By all accounts, Donald Trump and Jeffrey Epstein were once thick as thieves. They were neighbors, party guests, and socialites in the same gilded Palm Beach orbit for nearly two decades. But then—abruptly in 2004—their alliance fractured. For years, Trump claimed it was over a real estate squabble or because Epstein was simply “a creep.” But now, a bombshell verbal slip may have revealed the truth: Epstein poached one of Trump’s employees from Mar-a-Lago, and that “employee” may have been none other than Virginia Giuffre, the most recognizable name among Epstein’s accusers.
In a gaggle with reporters this week, Trump let loose a rambling, unscripted recollection about Epstein “stealing people” from his spa at Mar-a-Lago. When pressed by a reporter whether one of those people was Giuffre, Trump said, “Uh, I don’t know. I think she worked at the spa. I think so. I think that was one of the people, yeah. He stole her.” He then hastily added, “She had no complaints about us, as you know. None whatsoever.”
That single exchange has sparked new scrutiny—and fear among Trump’s inner circle.
Because if Trump did know about Giuffre’s recruitment in the early 2000s, and if he confronted Epstein about it, that would mean he was aware of Epstein’s trafficking activities years before law enforcement was. And rather than report it, Trump merely warned Epstein: Don’t do it here.
In the same gaggle, Trump added, “People were taken out of the spa. Hired. By him. In other words, gone… And I said, we don’t want you taking our people, whether they were spa or not spa.” But this wasn’t a tale of employee poaching for a better job—it was, by Giuffre’s own accounts, the beginning of a long nightmare involving rape, trafficking, and coercion.
Virginia Giuffre has long said she was recruited at Mar-a-Lago at the age of 16 by Ghislaine Maxwell while working in the club’s spa area. Her father, a maintenance worker at the club, had helped her land the job. Within a year, she was reportedly being trafficked to Prince Andrew and others in Epstein’s global web of exploitation. And Trump’s new admission appears to confirm that her departure wasn’t a mystery—it was a theft, in his own words.
The implications are staggering. Trump claims he kicked Epstein out of Mar-a-Lago after a second recruitment incident—possibly when Epstein allegedly harassed the underage daughter of a club member. But the timeline of these events now seems murky, with Trump’s public statements directly contradicting his prior denials. And reporters have discovered that Epstein remained on the Mar-a-Lago registry until at least October 2007—well after the supposed exile.

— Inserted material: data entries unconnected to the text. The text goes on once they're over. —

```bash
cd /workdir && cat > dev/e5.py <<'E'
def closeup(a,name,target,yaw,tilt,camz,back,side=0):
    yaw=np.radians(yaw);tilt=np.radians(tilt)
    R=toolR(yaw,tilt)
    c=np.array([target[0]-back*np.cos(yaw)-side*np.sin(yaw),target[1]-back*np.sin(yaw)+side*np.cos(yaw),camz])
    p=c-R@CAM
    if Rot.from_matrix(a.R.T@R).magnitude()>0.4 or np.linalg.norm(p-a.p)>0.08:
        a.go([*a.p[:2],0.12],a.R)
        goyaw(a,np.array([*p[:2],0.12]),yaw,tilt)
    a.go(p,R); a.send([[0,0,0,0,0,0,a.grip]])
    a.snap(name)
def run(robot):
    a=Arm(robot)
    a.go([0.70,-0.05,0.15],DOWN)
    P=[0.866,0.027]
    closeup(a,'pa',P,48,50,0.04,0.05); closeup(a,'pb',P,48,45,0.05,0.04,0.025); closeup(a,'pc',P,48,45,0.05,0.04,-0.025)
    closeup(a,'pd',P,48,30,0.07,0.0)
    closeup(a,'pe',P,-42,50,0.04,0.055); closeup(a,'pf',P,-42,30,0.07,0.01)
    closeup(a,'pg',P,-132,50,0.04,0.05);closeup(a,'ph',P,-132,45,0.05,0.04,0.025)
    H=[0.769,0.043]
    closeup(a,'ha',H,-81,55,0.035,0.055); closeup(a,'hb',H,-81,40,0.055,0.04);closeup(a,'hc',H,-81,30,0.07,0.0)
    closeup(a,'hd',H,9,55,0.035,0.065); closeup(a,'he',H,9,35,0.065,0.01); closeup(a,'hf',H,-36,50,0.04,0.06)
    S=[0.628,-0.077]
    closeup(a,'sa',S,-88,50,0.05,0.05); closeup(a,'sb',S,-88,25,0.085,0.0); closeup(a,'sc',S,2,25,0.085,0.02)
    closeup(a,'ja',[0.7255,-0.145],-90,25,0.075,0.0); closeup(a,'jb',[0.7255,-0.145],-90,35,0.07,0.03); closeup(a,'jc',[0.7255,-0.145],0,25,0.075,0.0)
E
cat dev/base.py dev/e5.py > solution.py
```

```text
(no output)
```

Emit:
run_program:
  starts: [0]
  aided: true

Journalist Julie K. Brown, whose reporting reignited the Epstein case in 2018, also cast doubt on the official surveillance footage of Epstein’s prison cell, suggesting the government’s timeline doesn’t add up. CBS recently revealed that the FBI possesses an unedited version of the prison footage—one that contains the “missing minute” that conspiracy theorists, and increasingly the public, suspect holds answers about Epstein’s death.
If Trump’s new claim is accurate, and he knew of Giuffre’s recruitment as early as 2000, then his gushing 2002 New York Magazine quote praising Epstein’s taste in “beautiful women… on the younger side” takes on a chilling undertone.
The timeline gets even darker when paired with a now-infamous 2003 birthday letter from Trump to Epstein, obtained by the Wall Street Journal, in which Trump wrote cryptically, “A pal is a wonderful thing. Happy Birthday — and may every day be another wonderful secret.”
Critics say Trump’s deflection—that Giuffre “had no complaints about us”—is textbook minimization. It’s also legally and morally irrelevant, they argue. Knowing that a teenage girl was trafficked from your business and doing nothing isn’t passive ignorance—it’s complicity.
As public demands grow for a full, unredacted release of Epstein-related files—including those involving Trump, Prince Andrew, and others—this latest confession may force a reckoning even Trump didn’t expect. It wasn’t a gaffe. It was a glimpse of what he knew, and when. And for many, it’s a minute too late.